A política de valorização foi anunciada pelo governo no ano passado. Isso significa que o salário mínimo deve ser ajustado anualmente, de forma a acompanhar a inflação e garantir ganhos reais aos trabalhadores.
Em 2024, por exemplo, o salário mínimo estabelecido pelo governo foi de R$ 1.412, um aumento de quase 7% em comparação aos R$ 1.320 válidos até dezembro de 2023.
Os economistas destacam, ainda, que outro ponto que acaba influenciando na tendência de desaceleração dos salários é a mudança no perfil de trabalhadores na taxa de participação.
“As pessoas que estão entrando e saindo do mercado de trabalho têm menos qualificação e, consequentemente, menos poder de barganha no mercado de trabalho. De maneira que, quando entram, muitos já entram via informalidade”, diz Duque, do FGV Ibre.

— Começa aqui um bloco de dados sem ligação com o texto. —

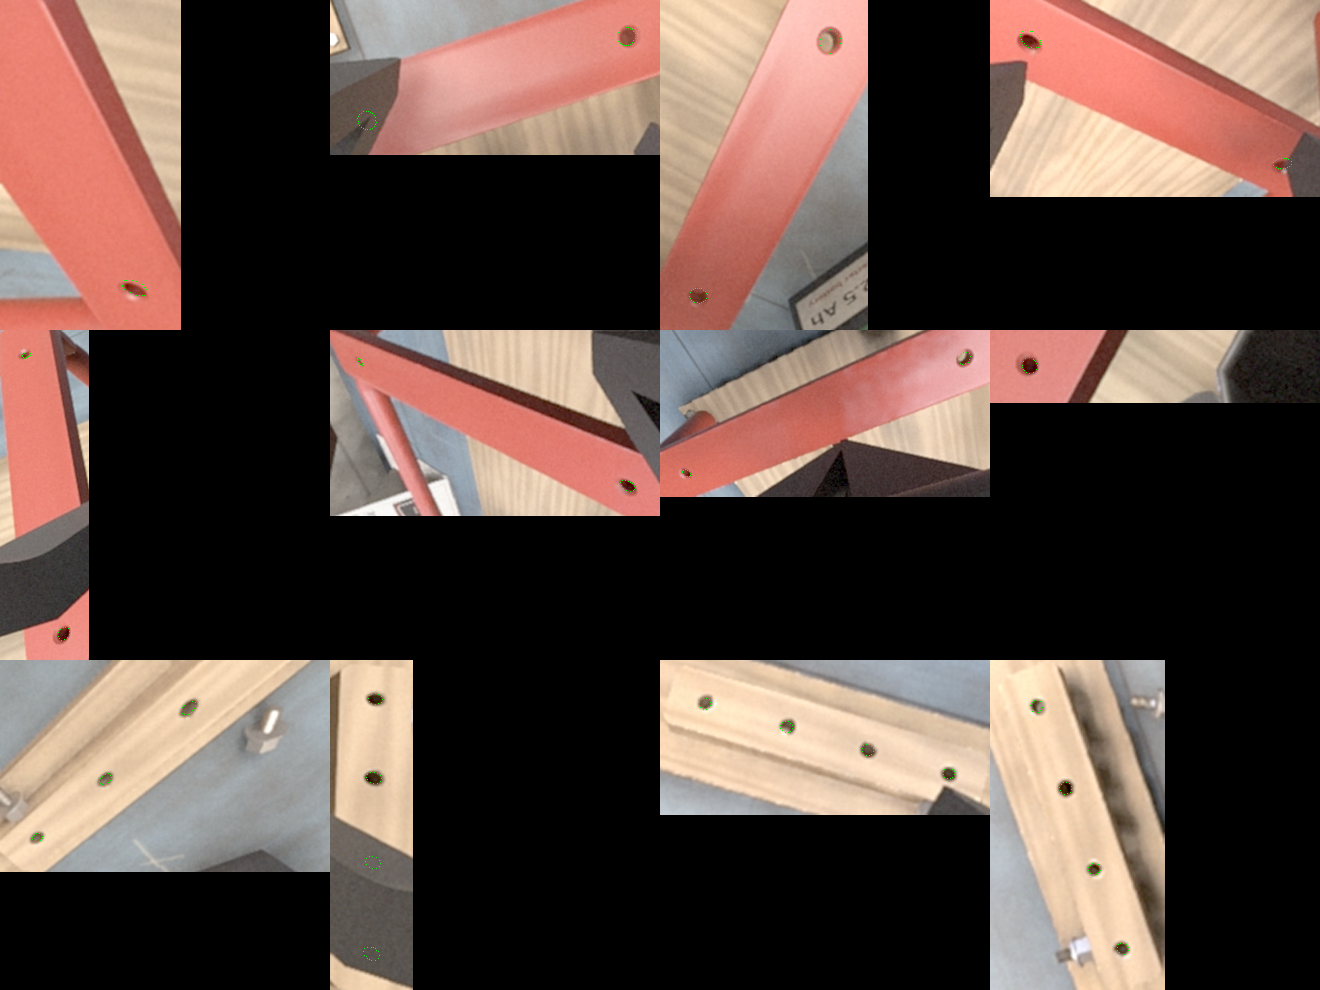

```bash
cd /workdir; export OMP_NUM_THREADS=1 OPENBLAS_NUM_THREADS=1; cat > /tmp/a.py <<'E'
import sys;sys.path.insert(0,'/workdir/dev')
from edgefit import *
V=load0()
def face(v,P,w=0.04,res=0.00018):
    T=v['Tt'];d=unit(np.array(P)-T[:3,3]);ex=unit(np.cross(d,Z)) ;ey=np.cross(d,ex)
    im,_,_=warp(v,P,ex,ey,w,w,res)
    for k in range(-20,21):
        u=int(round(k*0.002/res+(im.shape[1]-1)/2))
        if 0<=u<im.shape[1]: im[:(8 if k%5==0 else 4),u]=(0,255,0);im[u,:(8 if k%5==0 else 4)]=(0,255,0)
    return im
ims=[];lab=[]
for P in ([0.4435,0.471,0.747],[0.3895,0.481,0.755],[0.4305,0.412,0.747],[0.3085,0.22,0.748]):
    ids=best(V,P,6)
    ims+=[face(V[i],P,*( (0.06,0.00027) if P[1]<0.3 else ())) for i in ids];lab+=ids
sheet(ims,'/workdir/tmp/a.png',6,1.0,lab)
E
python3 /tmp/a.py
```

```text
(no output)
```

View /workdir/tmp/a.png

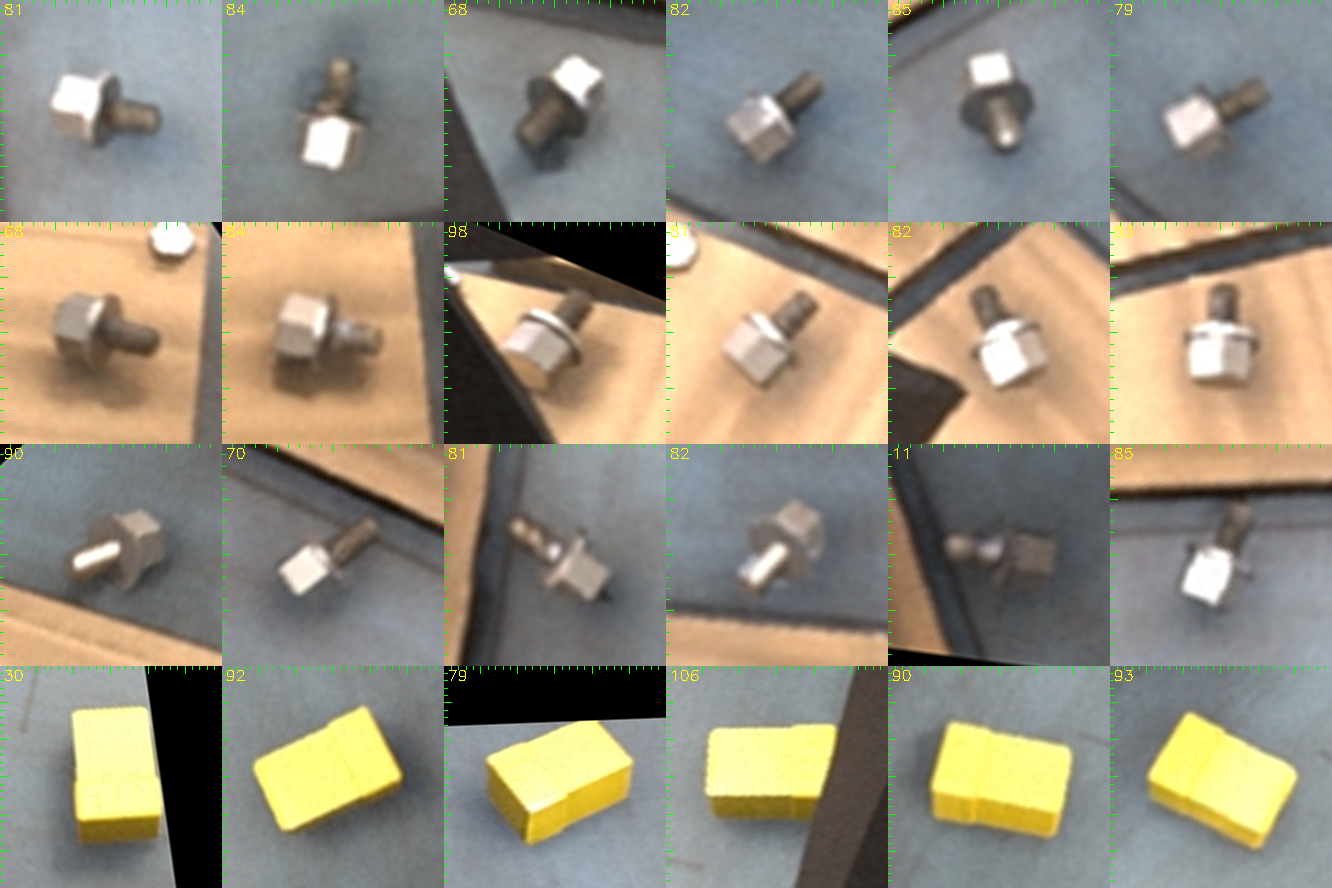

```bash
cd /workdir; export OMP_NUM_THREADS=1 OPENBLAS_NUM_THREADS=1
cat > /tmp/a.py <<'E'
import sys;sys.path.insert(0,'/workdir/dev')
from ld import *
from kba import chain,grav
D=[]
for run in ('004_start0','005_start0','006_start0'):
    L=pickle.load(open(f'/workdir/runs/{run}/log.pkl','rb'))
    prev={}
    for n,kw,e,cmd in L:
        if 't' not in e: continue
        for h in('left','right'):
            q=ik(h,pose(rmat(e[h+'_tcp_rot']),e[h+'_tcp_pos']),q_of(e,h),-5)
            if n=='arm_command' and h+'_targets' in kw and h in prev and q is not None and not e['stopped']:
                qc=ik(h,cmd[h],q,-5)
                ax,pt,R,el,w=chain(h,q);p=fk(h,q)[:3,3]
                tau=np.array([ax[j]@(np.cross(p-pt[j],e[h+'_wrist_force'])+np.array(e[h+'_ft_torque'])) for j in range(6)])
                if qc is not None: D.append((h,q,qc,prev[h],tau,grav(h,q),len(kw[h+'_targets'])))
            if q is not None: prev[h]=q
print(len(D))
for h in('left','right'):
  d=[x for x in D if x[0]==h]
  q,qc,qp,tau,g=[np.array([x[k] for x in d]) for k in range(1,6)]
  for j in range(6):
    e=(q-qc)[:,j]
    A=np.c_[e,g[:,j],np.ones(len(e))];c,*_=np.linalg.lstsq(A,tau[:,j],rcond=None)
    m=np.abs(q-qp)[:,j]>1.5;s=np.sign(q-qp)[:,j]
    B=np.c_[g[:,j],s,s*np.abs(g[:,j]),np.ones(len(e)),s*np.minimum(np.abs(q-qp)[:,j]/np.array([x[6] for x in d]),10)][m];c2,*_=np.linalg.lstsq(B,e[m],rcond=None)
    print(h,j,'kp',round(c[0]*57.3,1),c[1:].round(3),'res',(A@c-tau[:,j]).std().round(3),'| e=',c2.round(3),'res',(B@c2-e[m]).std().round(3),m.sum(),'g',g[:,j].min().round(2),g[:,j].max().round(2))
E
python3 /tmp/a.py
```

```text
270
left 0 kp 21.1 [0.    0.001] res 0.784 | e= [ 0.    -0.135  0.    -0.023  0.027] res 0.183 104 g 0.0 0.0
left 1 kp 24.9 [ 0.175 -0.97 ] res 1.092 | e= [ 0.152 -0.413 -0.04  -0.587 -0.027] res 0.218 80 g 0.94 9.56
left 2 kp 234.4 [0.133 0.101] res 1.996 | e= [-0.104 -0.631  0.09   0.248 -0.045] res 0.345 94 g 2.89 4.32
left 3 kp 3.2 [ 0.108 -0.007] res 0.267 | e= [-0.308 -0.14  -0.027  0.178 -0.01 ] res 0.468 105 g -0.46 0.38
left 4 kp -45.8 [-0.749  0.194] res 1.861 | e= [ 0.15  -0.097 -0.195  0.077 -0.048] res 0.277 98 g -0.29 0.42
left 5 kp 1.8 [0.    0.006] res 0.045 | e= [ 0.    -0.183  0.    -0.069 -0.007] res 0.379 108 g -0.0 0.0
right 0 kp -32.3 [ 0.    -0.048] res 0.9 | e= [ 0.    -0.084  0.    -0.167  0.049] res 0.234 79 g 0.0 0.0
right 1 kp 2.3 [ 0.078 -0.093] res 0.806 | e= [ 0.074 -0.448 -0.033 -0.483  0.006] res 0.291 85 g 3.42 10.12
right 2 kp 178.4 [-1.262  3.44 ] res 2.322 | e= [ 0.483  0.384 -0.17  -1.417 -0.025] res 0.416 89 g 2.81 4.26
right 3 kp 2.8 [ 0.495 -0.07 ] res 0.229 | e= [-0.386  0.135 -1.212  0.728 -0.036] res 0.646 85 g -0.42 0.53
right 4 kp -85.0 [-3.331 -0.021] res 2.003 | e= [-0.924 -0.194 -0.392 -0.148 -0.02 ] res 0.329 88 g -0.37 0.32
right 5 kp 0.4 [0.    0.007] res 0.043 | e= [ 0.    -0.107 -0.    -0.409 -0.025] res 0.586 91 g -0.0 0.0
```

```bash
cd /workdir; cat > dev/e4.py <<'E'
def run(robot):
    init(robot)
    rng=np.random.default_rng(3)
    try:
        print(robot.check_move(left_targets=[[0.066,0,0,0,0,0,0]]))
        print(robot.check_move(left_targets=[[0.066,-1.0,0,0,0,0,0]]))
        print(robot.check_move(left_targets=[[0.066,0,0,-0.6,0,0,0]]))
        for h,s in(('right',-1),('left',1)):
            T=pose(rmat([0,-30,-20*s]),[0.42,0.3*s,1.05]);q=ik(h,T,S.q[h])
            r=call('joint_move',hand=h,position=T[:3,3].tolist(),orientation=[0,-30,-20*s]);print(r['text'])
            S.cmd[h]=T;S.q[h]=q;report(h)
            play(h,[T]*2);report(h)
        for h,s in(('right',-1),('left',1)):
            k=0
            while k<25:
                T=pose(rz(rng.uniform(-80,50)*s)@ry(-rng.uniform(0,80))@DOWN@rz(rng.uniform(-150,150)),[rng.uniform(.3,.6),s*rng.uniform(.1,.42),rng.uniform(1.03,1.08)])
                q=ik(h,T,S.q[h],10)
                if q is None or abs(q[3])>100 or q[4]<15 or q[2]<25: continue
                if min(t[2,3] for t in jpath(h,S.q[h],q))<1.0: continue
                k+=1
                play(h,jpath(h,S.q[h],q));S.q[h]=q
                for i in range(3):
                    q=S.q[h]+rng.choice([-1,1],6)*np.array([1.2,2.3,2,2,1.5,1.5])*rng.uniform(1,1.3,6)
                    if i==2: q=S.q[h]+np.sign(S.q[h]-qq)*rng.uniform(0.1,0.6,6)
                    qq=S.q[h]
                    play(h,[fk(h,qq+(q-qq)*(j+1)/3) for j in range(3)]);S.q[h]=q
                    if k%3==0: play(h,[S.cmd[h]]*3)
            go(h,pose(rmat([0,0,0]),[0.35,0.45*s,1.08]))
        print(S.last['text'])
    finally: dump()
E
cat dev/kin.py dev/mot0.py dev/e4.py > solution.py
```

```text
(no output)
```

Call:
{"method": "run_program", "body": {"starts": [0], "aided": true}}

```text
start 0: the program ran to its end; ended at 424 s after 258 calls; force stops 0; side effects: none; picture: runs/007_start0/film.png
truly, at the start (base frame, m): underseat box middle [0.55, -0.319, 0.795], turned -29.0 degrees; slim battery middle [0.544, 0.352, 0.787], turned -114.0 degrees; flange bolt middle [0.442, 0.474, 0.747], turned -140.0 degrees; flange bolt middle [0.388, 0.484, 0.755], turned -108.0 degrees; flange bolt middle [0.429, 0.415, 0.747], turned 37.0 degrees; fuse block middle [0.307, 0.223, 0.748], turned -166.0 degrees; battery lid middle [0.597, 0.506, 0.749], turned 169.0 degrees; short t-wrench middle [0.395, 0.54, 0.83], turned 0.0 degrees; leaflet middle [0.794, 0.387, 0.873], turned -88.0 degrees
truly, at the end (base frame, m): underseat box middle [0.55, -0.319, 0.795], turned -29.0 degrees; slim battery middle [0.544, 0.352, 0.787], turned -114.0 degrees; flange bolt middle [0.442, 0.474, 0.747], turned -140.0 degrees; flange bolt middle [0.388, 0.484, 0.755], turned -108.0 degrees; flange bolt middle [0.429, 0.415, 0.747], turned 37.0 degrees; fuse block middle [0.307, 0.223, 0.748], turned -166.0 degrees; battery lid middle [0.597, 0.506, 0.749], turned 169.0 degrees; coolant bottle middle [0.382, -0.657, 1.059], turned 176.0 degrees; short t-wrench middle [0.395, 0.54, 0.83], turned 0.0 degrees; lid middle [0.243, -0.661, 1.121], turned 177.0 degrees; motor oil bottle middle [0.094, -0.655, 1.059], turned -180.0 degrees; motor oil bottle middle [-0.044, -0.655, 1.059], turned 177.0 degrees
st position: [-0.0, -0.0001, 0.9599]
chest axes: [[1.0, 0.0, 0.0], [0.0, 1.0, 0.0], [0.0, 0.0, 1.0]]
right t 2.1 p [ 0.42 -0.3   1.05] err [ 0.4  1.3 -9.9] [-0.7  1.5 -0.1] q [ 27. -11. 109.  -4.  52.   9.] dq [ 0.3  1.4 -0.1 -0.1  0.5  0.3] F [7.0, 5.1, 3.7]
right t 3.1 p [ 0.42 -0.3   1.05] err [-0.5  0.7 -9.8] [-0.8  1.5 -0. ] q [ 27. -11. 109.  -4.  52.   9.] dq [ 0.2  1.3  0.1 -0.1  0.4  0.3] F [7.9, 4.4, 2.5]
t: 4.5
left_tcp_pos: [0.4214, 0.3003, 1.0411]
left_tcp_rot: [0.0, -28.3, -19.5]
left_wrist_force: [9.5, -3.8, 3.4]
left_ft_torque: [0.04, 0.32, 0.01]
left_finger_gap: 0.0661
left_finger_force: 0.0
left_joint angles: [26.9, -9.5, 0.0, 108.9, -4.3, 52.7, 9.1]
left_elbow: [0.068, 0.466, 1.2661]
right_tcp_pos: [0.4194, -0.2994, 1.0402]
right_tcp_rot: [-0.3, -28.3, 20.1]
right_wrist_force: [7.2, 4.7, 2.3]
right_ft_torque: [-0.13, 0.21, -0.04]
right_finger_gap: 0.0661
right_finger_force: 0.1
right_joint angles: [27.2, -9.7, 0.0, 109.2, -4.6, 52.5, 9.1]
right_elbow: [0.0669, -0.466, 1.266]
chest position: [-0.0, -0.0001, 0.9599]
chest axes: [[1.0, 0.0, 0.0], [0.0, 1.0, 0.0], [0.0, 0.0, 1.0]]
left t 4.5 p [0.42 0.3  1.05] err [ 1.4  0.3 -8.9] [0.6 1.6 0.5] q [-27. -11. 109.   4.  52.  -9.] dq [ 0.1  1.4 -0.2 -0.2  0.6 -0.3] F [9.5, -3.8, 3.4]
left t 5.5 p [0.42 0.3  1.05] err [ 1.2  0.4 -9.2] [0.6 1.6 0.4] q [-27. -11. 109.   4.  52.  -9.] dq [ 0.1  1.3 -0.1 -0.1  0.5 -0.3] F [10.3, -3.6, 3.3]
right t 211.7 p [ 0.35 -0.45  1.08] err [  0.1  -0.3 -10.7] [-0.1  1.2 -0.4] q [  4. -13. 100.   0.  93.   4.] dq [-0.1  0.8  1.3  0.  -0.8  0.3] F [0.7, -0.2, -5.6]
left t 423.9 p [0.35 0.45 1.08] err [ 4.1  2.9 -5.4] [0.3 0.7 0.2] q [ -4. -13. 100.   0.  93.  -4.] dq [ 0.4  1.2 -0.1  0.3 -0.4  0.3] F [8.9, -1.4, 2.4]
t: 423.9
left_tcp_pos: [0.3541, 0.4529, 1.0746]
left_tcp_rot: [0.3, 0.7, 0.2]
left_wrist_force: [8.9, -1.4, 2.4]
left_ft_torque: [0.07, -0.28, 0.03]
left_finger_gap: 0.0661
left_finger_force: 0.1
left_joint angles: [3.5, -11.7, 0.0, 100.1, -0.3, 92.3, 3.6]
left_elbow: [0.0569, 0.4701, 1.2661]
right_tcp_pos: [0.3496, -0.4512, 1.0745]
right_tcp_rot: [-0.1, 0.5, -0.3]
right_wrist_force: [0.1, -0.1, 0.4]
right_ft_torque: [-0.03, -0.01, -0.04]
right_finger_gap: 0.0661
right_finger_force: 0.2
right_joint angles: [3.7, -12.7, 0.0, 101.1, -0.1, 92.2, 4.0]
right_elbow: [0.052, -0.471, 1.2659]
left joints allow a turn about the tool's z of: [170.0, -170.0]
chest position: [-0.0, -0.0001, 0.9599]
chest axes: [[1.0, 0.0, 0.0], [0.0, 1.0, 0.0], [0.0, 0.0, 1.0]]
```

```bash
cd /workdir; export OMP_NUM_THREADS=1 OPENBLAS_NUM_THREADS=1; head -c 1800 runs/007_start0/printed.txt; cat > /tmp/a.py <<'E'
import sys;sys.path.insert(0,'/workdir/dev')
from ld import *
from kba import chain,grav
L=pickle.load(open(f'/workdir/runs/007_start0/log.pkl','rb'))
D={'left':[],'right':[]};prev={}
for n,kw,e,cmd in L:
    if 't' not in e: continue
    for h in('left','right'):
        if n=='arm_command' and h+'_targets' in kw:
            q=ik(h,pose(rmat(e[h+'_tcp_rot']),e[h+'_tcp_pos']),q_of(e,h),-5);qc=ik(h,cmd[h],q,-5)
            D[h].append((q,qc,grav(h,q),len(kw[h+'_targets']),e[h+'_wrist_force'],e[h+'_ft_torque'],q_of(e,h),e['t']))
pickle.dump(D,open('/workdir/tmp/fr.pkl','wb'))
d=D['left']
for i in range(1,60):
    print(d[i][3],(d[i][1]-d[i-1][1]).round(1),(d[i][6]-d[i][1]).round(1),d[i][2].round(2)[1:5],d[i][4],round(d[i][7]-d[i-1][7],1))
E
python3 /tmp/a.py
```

Dados do IBGE apontam, por exemplo, que apesar da redução da taxa anual de informalidade no país, que passou de 39,4% para 39,2%, os números continuam altos: cerca de 39,4 milhões de brasileiros seguem na informalidade.
Informações do instituto ainda mostram que, em 2023, houve um número recorde no registro de pessoas ocupadas, chegando a 100,7 milhões no ano — um aumento de 3,8% em relação a 2022 (96,9 milhões).
Esse crescimento refletiu um recorde tanto no número de empregados sem carteira assinada (13,4 milhões de pessoas em média), como no montante de pessoas empregadas com carteira de trabalho assinada (média de 37,7 milhões de pessoas).
A perspectiva, nesse cenário, também é de desaceleração do rendimento médio mensal do trabalhador. “Os salários vão continuar crescendo ao longo deste ano, mas com uma intensidade bem menor do que cresceram nos últimos dois anos”, diz Imaizumi
“É um mercado de trabalho que continua evoluindo positivamente, mas de maneira bem mais comedida, tanto pela ótica de vagas quanto pela ótica da remuneração”, completa.